|Camp Jr, Carl|
Submitted to: Soil & Tillage Research
Publication Type: Peer Reviewed Journal
Publication Acceptance Date: March 14, 1997
Publication Date: N/A
Interpretive Summary: Understanding the relationship between soil strength and soil water content is important for everything from road construction to lawn care. In the Coastal Plain of the southeastern US, hard, dry soils retard plant root growth and reduce crop yields. Generally, soils are softer when wet and harder when dry. As a result, natural variation of water content across a field can mask differences in soil strength. If strength values can be corrected to what they would be at a single water content, scientists can compare strength data collected from different parts of a field. We tested several equations, several mathematical relationships between soil strength and soil water content, that could be used to correct the soil strengths. Usually, corrections were dependent on experimental treatments. This was both good news and bad news. The good news was that a relationship could be found and used to correct soil strength for differences in water content. The bad news was that most corrections were dependent on the specific experimental treatment. In this case, different treatments from the same experiment would have different corrections. This could bias treatment effect. A method still needs to be developed that can calculate unbiased or uniform corrections among treatments.

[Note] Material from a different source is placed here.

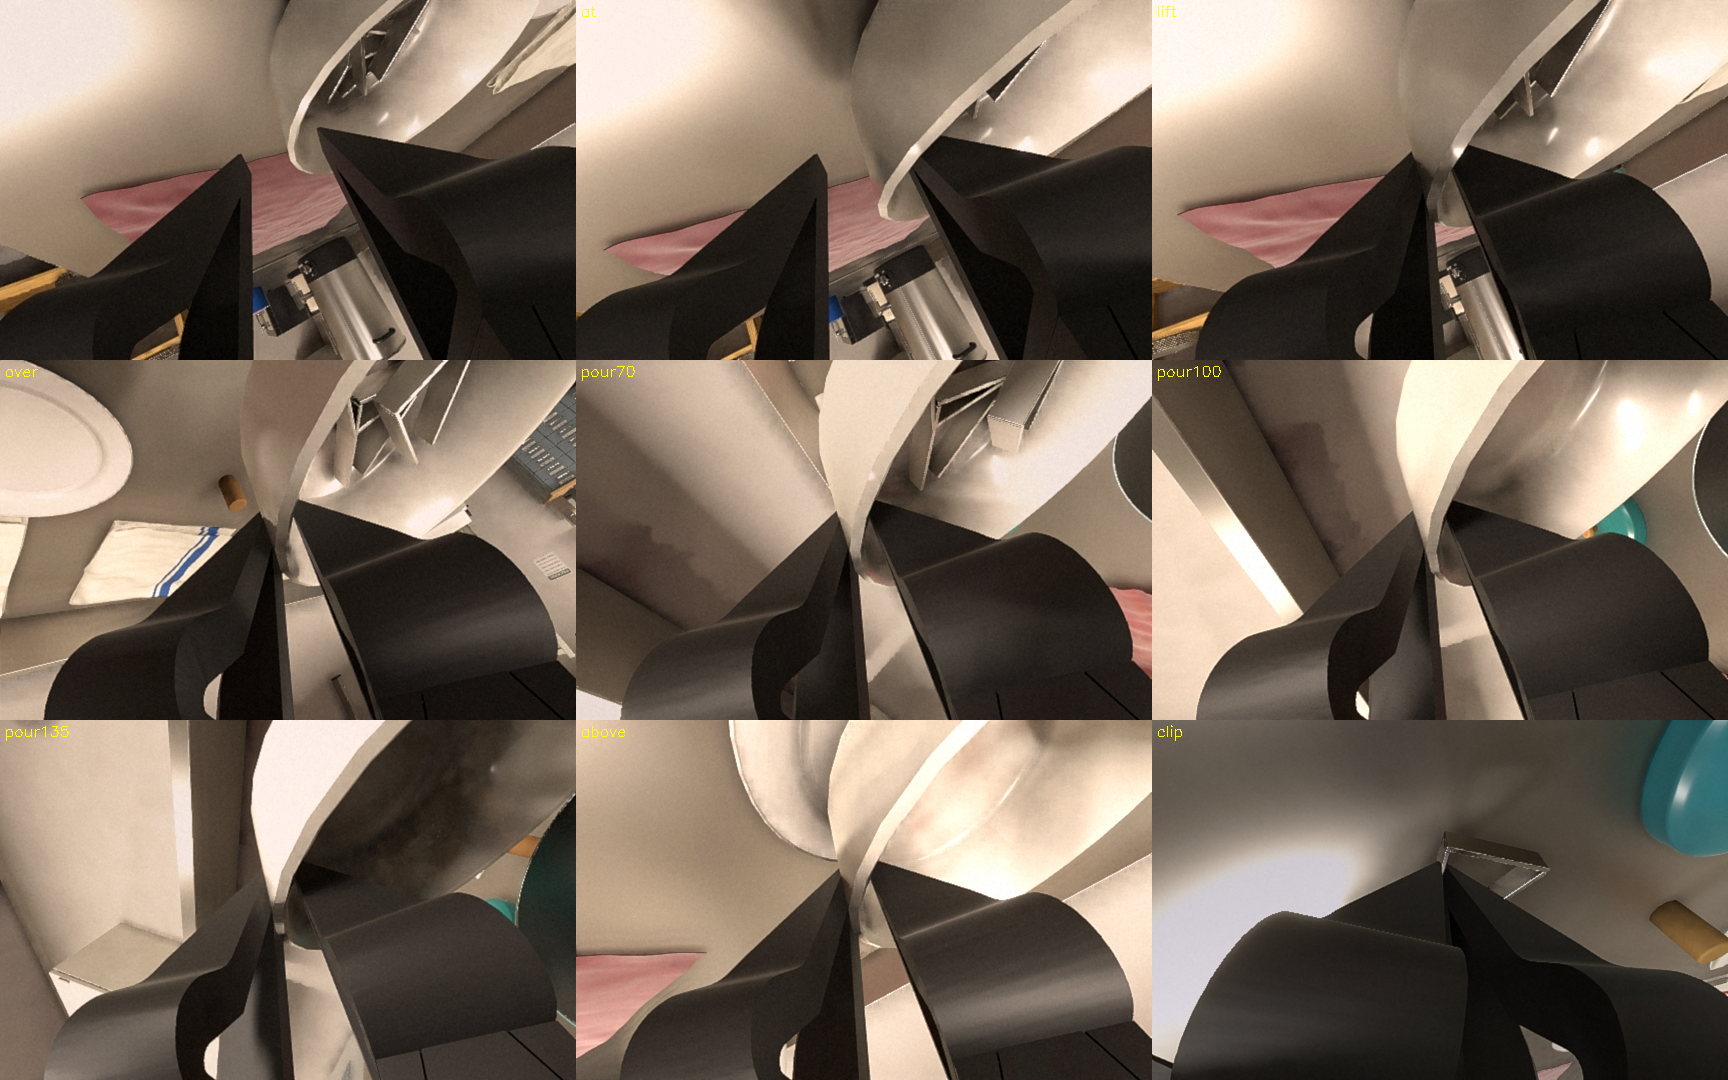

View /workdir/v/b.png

Technical Abstract: Because soil strength varies with soil water content, field variation of water content can obscure comparisons of measured strengths. Correction of cone index data to a single water content would help interpret differences among treatments. We used equations from TableCurve software and the literature to correct cone indices for differences in soil water contents. Data were taken from two field experiments where cotton was grown using conventional and conservation tillage and beans were grown using microirrigation. Equations fit the data with coefficients of determination ranging from 0.55 to 0.92 and error mean squares from 1.37 to 6.35. Data fit the equations best when separate parameters were developed for individual treatments. Before correction, cone indices varied significantly with water content in analysis of variance. After correction, water content error mean squares and F values were reduced in the ANOVA. Corrections using more than one equation based on treatment differences reduced significance of water content on cone index more than a single correction equation. However, differences after multiple-equation correction may be a manifestation of the different corrections for the individual treatments. Finding a common correction that is valid and consistent across treatments may depend on coordinating a set of equations.